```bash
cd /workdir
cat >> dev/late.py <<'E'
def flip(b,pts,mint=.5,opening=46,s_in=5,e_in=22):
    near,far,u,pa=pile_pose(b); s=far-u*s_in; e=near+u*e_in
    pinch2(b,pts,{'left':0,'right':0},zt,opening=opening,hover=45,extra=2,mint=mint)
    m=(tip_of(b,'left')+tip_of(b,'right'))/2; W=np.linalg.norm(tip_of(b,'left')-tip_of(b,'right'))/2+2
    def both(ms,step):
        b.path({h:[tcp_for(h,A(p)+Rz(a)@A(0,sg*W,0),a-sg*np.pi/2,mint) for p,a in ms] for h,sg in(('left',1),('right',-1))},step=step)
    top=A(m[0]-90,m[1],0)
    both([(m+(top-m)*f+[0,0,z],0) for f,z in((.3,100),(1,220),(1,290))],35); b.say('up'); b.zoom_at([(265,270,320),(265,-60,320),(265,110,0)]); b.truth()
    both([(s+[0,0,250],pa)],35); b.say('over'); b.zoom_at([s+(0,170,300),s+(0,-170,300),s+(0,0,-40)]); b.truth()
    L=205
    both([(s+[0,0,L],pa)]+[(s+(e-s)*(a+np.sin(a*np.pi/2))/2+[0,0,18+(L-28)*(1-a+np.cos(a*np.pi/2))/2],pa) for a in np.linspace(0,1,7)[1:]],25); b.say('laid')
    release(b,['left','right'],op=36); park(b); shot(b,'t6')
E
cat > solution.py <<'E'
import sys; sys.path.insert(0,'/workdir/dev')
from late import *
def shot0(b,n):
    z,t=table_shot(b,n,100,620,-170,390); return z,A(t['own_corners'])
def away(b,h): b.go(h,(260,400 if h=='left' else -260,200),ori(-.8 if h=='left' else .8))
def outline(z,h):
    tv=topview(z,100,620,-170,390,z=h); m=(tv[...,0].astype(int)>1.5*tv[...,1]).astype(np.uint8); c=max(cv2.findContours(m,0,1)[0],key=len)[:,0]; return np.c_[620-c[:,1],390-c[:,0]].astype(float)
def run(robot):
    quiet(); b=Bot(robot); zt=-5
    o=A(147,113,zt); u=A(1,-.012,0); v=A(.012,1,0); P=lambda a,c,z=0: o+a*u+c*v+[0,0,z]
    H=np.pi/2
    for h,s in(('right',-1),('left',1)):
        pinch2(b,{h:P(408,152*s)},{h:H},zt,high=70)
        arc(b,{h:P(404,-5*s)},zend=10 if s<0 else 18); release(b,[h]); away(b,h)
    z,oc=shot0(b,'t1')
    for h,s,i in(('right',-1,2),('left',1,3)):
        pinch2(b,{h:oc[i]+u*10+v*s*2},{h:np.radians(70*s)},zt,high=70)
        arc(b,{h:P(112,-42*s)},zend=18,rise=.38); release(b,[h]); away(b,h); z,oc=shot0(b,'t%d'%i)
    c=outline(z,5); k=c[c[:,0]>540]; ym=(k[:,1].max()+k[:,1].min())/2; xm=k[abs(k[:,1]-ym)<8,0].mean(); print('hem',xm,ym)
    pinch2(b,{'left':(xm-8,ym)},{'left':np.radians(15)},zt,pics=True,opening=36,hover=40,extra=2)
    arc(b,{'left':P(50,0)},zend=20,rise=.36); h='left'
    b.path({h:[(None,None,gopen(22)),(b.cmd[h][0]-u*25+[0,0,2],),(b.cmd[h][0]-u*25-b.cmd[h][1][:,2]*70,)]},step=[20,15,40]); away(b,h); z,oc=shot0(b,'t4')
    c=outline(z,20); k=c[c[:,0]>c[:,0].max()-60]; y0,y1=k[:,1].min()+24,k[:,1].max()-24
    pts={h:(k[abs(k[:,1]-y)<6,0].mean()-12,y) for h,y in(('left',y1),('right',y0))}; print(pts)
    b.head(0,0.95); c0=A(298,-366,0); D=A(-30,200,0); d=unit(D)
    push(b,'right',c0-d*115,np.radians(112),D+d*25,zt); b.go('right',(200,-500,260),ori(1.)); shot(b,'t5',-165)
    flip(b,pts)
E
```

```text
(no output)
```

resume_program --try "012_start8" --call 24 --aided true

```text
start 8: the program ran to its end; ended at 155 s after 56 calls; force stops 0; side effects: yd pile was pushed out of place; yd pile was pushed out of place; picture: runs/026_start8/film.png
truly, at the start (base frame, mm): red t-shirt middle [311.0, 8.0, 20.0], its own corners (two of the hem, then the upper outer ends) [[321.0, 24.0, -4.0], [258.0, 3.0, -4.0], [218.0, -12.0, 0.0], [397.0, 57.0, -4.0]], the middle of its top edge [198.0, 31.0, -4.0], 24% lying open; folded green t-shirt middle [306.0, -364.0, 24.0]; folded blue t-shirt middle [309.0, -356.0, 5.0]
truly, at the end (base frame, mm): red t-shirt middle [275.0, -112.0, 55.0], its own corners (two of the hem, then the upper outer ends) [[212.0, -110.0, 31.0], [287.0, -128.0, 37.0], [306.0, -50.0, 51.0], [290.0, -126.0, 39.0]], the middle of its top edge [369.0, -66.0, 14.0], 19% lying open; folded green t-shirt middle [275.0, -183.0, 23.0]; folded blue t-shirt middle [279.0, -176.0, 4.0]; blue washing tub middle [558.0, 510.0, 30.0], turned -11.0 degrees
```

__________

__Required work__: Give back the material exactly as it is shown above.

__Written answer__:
```bash
cd /workdir
cat >> dev/late.py <<'E'
def flip(b,pts,mint=.5,opening=46,s_in=5,e_in=22):
    near,far,u,pa=pile_pose(b); s=far-u*s_in; e=near+u*e_in
    pinch2(b,pts,{'left':0,'right':0},zt,opening=opening,hover=45,extra=2,mint=mint)
    m=(tip_of(b,'left')+tip_of(b,'right'))/2; W=np.linalg.norm(tip_of(b,'left')-tip_of(b,'right'))/2+2
    def both(ms,step):
        b.path({h:[tcp_for(h,A(p)+Rz(a)@A(0,sg*W,0),a-sg*np.pi/2,mint) for p,a in ms] for h,sg in(('left',1),('right',-1))},step=step)
    top=A(m[0]-90,m[1],0)
    both([(m+(top-m)*f+[0,0,z],0) for f,z in((.3,100),(1,220),(1,290))],35); b.say('up'); b.zoom_at([(265,270,320),(265,-60,320),(265,110,0)]); b.truth()
    both([(s+[0,0,250],pa)],35); b.say('over'); b.zoom_at([s+(0,170,300),s+(0,-170,300),s+(0,0,-40)]); b.truth()
    L=205
    both([(s+[0,0,L],pa)]+[(s+(e-s)*(a+np.sin(a*np.pi/2))/2+[0,0,18+(L-28)*(1-a+np.cos(a*np.pi/2))/2],pa) for a in np.linspace(0,1,7)[1:]],25); b.say('laid')
    release(b,['left','right'],op=36); park(b); shot(b,'t6')
E
cat > solution.py <<'E'
import sys; sys.path.insert(0,'/workdir/dev')
from late import *
def shot0(b,n):
    z,t=table_shot(b,n,100,620,-170,390); return z,A(t['own_corners'])
def away(b,h): b.go(h,(260,400 if h=='left' else -260,200),ori(-.8 if h=='left' else .8))
def outline(z,h):
    tv=topview(z,100,620,-170,390,z=h); m=(tv[...,0].astype(int)>1.5*tv[...,1]).astype(np.uint8); c=max(cv2.findContours(m,0,1)[0],key=len)[:,0]; return np.c_[620-c[:,1],390-c[:,0]].astype(float)
def run(robot):
    quiet(); b=Bot(robot); zt=-5
    o=A(147,113,zt); u=A(1,-.012,0); v=A(.012,1,0); P=lambda a,c,z=0: o+a*u+c*v+[0,0,z]
    H=np.pi/2
    for h,s in(('right',-1),('left',1)):
        pinch2(b,{h:P(408,152*s)},{h:H},zt,high=70)
        arc(b,{h:P(404,-5*s)},zend=10 if s<0 else 18); release(b,[h]); away(b,h)
    z,oc=shot0(b,'t1')
    for h,s,i in(('right',-1,2),('left',1,3)):
        pinch2(b,{h:oc[i]+u*10+v*s*2},{h:np.radians(70*s)},zt,high=70)
        arc(b,{h:P(112,-42*s)},zend=18,rise=.38); release(b,[h]); away(b,h); z,oc=shot0(b,'t%d'%i)
    c=outline(z,5); k=c[c[:,0]>540]; ym=(k[:,1].max()+k[:,1].min())/2; xm=k[abs(k[:,1]-ym)<8,0].mean(); print('hem',xm,ym)
    pinch2(b,{'left':(xm-8,ym)},{'left':np.radians(15)},zt,pics=True,opening=36,hover=40,extra=2)
    arc(b,{'left':P(50,0)},zend=20,rise=.36); h='left'
    b.path({h:[(None,None,gopen(22)),(b.cmd[h][0]-u*25+[0,0,2],),(b.cmd[h][0]-u*25-b.cmd[h][1][:,2]*70,)]},step=[20,15,40]); away(b,h); z,oc=shot0(b,'t4')
    c=outline(z,20); k=c[c[:,0]>c[:,0].max()-60]; y0,y1=k[:,1].min()+24,k[:,1].max()-24
    pts={h:(k[abs(k[:,1]-y)<6,0].mean()-12,y) for h,y in(('left',y1),('right',y0))}; print(pts)
    b.head(0,0.95); c0=A(298,-366,0); D=A(-30,200,0); d=unit(D)
    push(b,'right',c0-d*115,np.radians(112),D+d*25,zt); b.go('right',(200,-500,260),ori(1.)); shot(b,'t5',-165)
    flip(b,pts)
E
```

```text
(no output)
```

resume_program --try "012_start8" --call 24 --aided true

```text
start 8: the program ran to its end; ended at 155 s after 56 calls; force stops 0; side effects: yd pile was pushed out of place; yd pile was pushed out of place; picture: runs/026_start8/film.png
truly, at the start (base frame, mm): red t-shirt middle [311.0, 8.0, 20.0], its own corners (two of the hem, then the upper outer ends) [[321.0, 24.0, -4.0], [258.0, 3.0, -4.0], [218.0, -12.0, 0.0], [397.0, 57.0, -4.0]], the middle of its top edge [198.0, 31.0, -4.0], 24% lying open; folded green t-shirt middle [306.0, -364.0, 24.0]; folded blue t-shirt middle [309.0, -356.0, 5.0]
truly, at the end (base frame, mm): red t-shirt middle [275.0, -112.0, 55.0], its own corners (two of the hem, then the upper outer ends) [[212.0, -110.0, 31.0], [287.0, -128.0, 37.0], [306.0, -50.0, 51.0], [290.0, -126.0, 39.0]], the middle of its top edge [369.0, -66.0, 14.0], 19% lying open; folded green t-shirt middle [275.0, -183.0, 23.0]; folded blue t-shirt middle [279.0, -176.0, 4.0]; blue washing tub middle [558.0, 510.0, 30.0], turned -11.0 degrees
```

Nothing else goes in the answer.